Results: At week 2 (after the first IFX infusion), 64.1% of IFX-treated patients had clinical response to IFX and 51.3% were in remission. At week 14 (after three IFX infusions), 61.0% showed clinical response and 52.5% were in remission. The mean CAI decreased significantly from 10.4 points at week 0 to 5.1at week 2 (p<0.001), 4.4at week 6 (p<0.001), and 5.0at week 14 (p<0.001). Similarly, IFX therapy significantly decreased markers of systemic inflammation such as C-reactive protein levels and leukocyte counts (p=0.01 and p=0.001, respectively; week 2 vs. week 0). Multivariate regression analysis identified high CAI before IFX therapy (p=0.01) and negative pANCA status (p=0.01) as independent positive predictors for response to IFX. Homozygous carriers of IBD risk-increasing IL23R variants were more likely to respond to IFX than homozygous carriers of IBD risk-decreasing IL23R variants (74.1% vs. 34.6%; p=0.001).

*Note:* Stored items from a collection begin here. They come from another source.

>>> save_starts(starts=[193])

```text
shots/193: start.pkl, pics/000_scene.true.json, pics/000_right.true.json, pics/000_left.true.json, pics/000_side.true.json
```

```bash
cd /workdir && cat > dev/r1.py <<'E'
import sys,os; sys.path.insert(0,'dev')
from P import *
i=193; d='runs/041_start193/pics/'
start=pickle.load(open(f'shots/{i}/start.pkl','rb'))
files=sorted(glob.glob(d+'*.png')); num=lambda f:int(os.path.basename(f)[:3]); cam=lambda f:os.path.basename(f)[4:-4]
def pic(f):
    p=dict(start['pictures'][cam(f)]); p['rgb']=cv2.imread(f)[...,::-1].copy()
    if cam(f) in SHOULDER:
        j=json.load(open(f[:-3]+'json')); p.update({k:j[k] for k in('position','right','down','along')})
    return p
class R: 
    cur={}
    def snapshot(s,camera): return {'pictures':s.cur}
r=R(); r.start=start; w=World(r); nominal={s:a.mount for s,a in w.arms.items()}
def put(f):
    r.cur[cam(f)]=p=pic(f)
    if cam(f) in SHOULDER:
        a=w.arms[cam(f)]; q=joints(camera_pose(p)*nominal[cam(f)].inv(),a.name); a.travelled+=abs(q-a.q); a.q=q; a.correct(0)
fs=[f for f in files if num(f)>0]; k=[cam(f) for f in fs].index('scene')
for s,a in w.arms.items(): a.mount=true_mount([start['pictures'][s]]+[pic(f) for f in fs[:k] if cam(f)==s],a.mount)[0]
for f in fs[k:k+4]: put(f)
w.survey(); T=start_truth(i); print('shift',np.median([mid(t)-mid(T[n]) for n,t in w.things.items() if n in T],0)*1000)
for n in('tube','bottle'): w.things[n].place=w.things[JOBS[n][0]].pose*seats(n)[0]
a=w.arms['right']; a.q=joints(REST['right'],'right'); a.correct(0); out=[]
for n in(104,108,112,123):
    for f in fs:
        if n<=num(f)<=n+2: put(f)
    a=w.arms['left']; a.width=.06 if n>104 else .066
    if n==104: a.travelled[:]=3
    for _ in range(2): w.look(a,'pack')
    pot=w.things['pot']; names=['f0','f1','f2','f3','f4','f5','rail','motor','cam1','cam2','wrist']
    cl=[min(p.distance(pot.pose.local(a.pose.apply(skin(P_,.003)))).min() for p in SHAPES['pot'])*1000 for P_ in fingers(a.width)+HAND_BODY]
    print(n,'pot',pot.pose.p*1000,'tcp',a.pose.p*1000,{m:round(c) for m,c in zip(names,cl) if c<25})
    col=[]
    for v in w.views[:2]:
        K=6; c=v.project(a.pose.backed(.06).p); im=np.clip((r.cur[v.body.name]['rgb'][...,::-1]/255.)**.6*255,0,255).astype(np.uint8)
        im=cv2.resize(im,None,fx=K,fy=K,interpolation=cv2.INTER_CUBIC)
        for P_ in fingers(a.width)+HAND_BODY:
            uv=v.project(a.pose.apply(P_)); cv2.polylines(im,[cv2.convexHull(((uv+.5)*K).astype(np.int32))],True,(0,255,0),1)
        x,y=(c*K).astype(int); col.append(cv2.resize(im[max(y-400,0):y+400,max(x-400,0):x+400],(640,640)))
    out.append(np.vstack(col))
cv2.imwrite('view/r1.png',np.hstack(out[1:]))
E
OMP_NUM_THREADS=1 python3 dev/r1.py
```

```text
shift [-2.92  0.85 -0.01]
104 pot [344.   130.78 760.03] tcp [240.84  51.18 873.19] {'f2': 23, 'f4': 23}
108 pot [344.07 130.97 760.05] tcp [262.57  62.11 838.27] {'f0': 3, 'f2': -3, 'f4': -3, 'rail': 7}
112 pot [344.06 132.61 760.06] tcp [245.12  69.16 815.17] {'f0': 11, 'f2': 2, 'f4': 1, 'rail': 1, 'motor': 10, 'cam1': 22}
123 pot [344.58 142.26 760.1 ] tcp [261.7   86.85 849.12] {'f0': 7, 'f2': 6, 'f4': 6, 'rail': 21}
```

In contrast, there were no significant differences between responders and non-responders regarding the distribution of IL2/IL21 genotypes. No serious adverse IFX-related event requiring hospitalization was recorded.
Conclusion: Patients with moderate-to-severe UC can be effectively and safely treated with IFX. A high CAI before IFX therapy, pANCA seropositivity, and the IL23R genotype are predictors of early response to IFX.